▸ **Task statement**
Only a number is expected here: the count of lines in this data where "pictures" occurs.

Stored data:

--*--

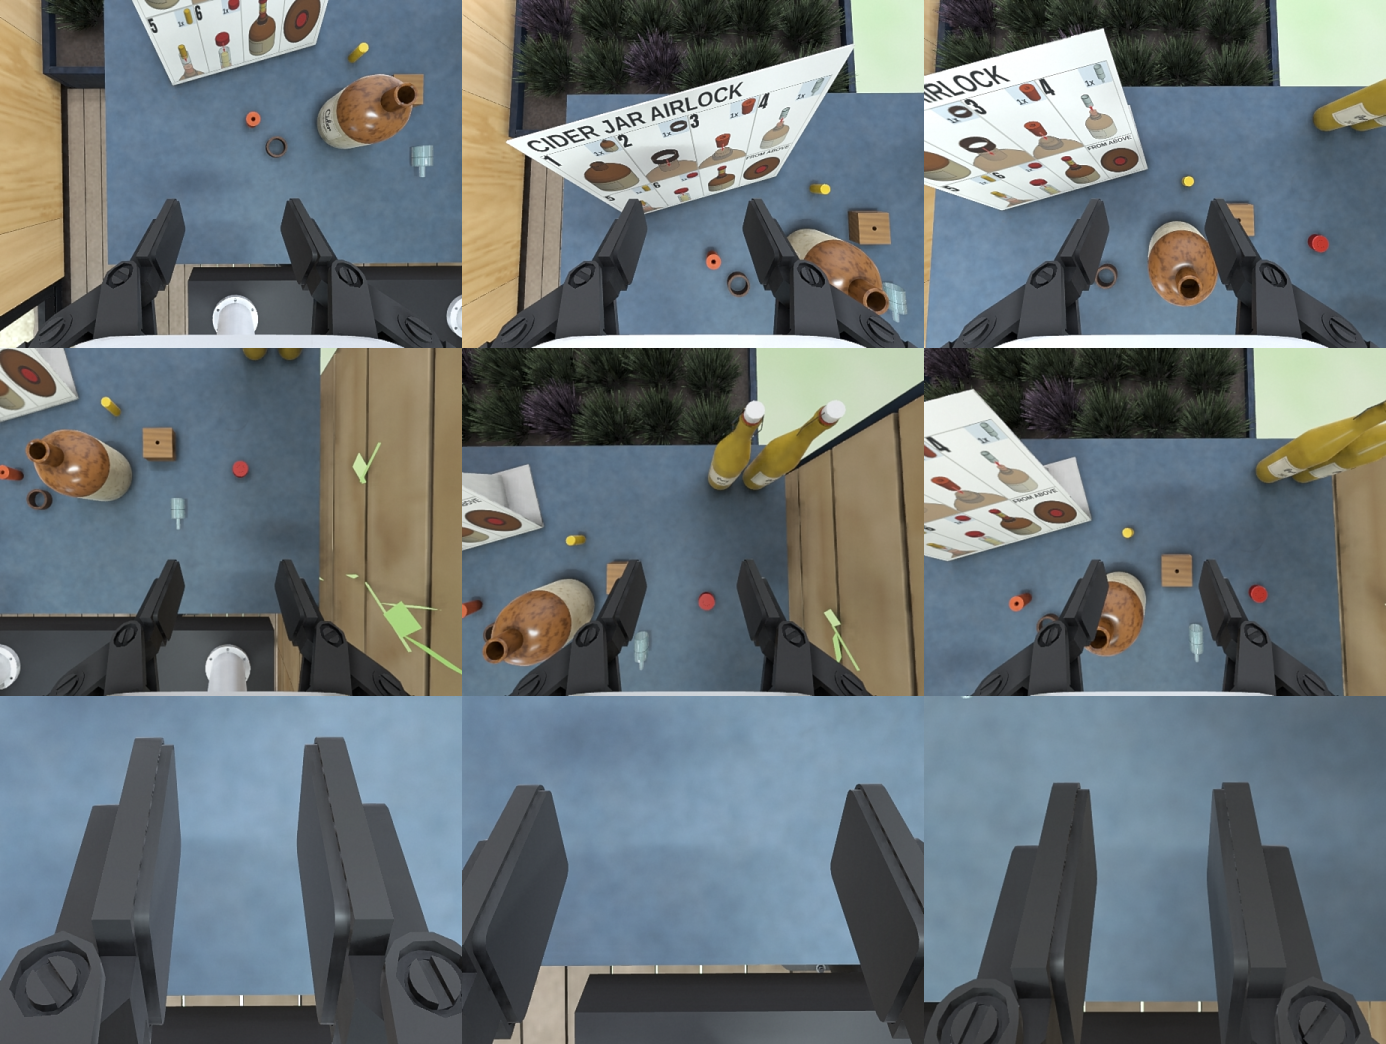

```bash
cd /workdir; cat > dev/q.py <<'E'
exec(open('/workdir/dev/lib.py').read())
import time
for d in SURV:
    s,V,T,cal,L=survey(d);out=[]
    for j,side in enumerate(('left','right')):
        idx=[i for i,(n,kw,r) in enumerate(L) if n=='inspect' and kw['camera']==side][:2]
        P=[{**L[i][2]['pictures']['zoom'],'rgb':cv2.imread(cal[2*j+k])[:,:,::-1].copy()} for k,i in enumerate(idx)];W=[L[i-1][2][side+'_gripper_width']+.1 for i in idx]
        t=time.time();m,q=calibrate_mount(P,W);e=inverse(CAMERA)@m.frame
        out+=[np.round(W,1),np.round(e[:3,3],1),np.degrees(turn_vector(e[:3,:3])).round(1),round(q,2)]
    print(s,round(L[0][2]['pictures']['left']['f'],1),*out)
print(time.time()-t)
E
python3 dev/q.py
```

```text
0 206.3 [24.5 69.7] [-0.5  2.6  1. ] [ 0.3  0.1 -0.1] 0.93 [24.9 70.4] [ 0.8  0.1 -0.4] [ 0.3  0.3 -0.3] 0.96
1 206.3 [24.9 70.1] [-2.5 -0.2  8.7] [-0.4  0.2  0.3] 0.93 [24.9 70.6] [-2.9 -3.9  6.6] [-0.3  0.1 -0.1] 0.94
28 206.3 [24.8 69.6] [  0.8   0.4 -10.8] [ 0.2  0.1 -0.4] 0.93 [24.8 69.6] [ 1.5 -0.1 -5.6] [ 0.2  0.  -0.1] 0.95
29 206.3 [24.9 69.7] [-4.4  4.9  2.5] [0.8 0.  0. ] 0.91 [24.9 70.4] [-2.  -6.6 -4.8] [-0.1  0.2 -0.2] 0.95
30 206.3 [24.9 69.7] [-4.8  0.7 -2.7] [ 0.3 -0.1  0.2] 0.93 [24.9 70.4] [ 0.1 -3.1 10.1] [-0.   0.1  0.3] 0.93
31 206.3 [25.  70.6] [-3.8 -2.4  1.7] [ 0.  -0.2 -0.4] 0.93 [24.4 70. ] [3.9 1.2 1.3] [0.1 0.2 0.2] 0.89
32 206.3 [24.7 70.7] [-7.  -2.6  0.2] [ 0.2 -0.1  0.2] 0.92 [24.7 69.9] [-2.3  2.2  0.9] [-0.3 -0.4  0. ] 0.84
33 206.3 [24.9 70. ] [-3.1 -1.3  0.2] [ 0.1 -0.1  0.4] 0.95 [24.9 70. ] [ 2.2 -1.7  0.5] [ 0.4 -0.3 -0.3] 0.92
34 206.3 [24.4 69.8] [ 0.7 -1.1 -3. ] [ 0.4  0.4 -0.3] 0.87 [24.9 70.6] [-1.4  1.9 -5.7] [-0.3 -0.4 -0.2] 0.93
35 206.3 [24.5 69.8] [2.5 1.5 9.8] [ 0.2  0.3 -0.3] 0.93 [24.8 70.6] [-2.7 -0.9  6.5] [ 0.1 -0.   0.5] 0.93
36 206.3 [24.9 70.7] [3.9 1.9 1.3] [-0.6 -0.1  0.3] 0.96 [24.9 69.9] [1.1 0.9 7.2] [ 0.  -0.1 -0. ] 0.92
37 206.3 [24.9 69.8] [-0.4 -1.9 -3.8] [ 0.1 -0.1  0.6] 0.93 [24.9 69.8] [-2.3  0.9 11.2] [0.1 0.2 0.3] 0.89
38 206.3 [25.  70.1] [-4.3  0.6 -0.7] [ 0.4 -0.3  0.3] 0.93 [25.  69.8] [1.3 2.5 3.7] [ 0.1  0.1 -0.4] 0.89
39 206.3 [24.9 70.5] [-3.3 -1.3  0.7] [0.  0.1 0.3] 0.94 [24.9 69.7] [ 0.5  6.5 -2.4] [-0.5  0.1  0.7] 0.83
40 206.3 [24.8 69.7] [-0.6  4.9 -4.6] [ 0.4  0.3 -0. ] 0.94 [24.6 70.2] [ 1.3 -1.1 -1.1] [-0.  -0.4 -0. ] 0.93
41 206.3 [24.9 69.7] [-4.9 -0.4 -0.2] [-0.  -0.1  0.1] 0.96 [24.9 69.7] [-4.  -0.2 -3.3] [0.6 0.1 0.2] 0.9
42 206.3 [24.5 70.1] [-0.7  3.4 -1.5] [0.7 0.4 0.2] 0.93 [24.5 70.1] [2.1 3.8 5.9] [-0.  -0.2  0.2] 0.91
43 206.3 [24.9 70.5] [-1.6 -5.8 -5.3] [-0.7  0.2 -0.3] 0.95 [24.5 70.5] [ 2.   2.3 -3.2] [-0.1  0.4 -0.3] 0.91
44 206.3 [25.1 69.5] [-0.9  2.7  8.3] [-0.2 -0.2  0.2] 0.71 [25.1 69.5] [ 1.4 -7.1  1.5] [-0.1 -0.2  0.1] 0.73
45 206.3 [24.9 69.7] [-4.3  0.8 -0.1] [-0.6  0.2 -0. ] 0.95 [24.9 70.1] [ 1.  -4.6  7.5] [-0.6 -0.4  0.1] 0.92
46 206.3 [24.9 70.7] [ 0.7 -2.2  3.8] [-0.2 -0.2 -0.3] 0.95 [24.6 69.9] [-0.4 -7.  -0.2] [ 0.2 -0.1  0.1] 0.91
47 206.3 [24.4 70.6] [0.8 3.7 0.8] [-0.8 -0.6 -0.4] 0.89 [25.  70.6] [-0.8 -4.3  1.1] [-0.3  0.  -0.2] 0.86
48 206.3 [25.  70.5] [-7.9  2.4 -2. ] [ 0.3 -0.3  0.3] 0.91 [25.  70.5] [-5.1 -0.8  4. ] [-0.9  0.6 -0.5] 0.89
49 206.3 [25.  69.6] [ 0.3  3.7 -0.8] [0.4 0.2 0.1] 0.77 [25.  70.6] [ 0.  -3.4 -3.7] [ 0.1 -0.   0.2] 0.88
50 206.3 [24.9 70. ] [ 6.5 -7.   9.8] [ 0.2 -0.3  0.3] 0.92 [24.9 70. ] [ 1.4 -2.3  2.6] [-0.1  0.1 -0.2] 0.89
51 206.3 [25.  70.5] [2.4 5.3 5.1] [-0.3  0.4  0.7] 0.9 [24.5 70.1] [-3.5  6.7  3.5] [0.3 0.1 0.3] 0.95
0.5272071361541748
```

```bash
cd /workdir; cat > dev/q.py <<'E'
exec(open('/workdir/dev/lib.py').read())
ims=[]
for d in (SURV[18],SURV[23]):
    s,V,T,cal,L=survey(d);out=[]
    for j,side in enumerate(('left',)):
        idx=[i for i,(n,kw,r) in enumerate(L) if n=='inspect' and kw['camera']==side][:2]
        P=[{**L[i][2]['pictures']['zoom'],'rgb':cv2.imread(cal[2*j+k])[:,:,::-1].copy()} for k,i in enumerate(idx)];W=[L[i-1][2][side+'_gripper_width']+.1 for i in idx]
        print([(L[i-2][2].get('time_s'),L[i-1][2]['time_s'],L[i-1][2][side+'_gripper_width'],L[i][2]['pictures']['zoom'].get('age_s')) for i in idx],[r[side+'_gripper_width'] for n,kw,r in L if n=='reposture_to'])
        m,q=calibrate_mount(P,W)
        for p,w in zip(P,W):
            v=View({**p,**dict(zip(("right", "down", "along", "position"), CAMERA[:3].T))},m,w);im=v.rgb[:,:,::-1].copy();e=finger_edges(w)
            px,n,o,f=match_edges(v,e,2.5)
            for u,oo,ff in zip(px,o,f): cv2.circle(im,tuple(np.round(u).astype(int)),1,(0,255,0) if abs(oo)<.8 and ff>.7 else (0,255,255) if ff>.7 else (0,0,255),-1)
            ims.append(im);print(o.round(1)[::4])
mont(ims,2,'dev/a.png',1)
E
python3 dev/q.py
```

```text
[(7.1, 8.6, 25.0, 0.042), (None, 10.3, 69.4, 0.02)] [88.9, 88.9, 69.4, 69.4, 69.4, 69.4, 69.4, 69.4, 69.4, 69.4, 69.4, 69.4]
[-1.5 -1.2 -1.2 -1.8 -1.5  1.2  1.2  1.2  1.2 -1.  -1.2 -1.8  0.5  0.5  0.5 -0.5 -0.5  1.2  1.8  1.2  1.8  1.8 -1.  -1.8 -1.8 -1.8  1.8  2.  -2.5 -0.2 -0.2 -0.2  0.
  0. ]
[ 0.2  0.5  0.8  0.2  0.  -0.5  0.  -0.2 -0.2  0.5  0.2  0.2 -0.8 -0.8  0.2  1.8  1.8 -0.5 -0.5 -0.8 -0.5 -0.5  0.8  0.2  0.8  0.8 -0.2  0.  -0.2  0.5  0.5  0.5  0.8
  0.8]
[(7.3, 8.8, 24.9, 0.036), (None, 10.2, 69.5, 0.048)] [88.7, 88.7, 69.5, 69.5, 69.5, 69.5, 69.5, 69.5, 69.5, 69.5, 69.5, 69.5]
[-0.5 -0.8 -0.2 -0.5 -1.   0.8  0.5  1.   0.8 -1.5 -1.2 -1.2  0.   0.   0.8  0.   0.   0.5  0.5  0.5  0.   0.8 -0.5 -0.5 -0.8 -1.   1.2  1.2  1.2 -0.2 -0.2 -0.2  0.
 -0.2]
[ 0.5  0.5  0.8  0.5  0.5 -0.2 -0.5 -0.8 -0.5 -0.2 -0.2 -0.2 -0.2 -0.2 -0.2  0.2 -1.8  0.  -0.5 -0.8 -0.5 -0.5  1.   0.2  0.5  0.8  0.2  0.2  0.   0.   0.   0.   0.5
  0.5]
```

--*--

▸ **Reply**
4